A slightly closer examination, however, is sufficient to reassure us that we will not be the target of chemical or biological terror for a little while yet. I'm writing this on Sunday the 26th, so the startling revelations from "inside the lab of terror" promised by the Express for Monday night's TV6 news broadcast may prove me wrong. But my first reaction on reading the story was to check if I hadn't fallen asleep and woken up on April Fool's Day. I then looked at the front page logo to make sure I wasn't reading the Mirror by mistake. After all, a minimum of hard fact (even the "terrorist" organisation wasn't named, although said to be known to the authorities) combined with a maximum of illiterate sensationalism is a hallmark of that publication, not (usually) of the Express.

So ludicrous was the cloak-and-dagger account of the trip to the "secret location" and the verbal and pictorial descriptions of the "lab" that one almost forgot to wonder how the contact with the "terrorists" was made (did one of them walk into the newsroom, announce himself, and propose the guided tour?) and why arrangements weren't made for a police trail, either physical or electronic. As for the "chemicals" themselves, their toxicity singly or in combination is as much of a mystery to the layman as the properties of Alpha Interferon. But a collection of bottles that would be rejected by a Beetham dump rag-picker, a couple of retorts that might have been filched from a senior secondary school chemistry lab, and an apparent lack of either running water or any source of heat or refrigeration, hardly justify the name of laboratory. And even if the "chemicals" were there, where were the "weapons"? With a little stretch of the imagination, and a strong throwing arm, a channa bomb might be classifiable as a multiple-warhead guided missile. But that is about the limit. As for the "biological" component, the place looked so unsanitary that it probably consisted of cockroaches.

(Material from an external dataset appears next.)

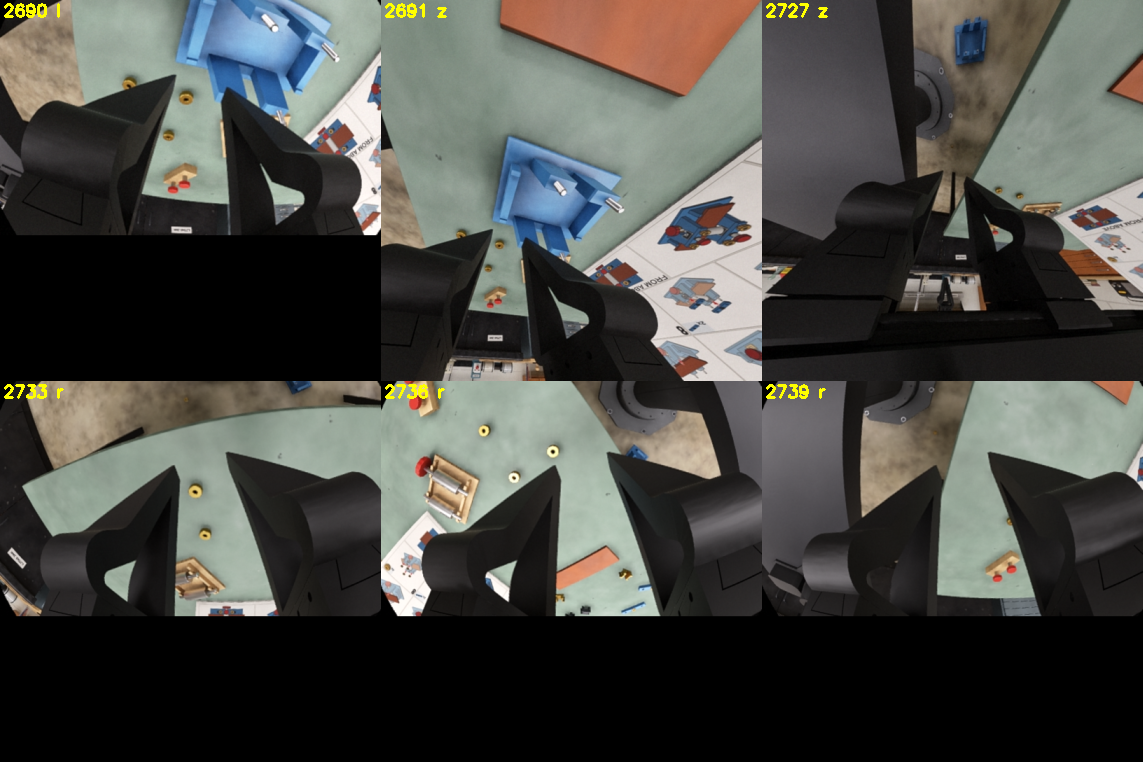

The stated motive of the "terrorists" for unveiling their "lab" was to warn the Americans, the British and Patrick Manning that they would retaliate if Iraq were attacked. Not very convincing —they cannot imagine that President Bush is biting his nails in frustration at the Sunday Express story. All they have done is make their job more difficult, if they ever were capable of it. Their real motivation is obvious to anyone who knows this country. Trinidadians do not think they exist unless they are playing a role. That is what Carnival is about. If their play-acting can be linked to something in the international news, so much the better. We have added terrorism to our repertoire of mimicry.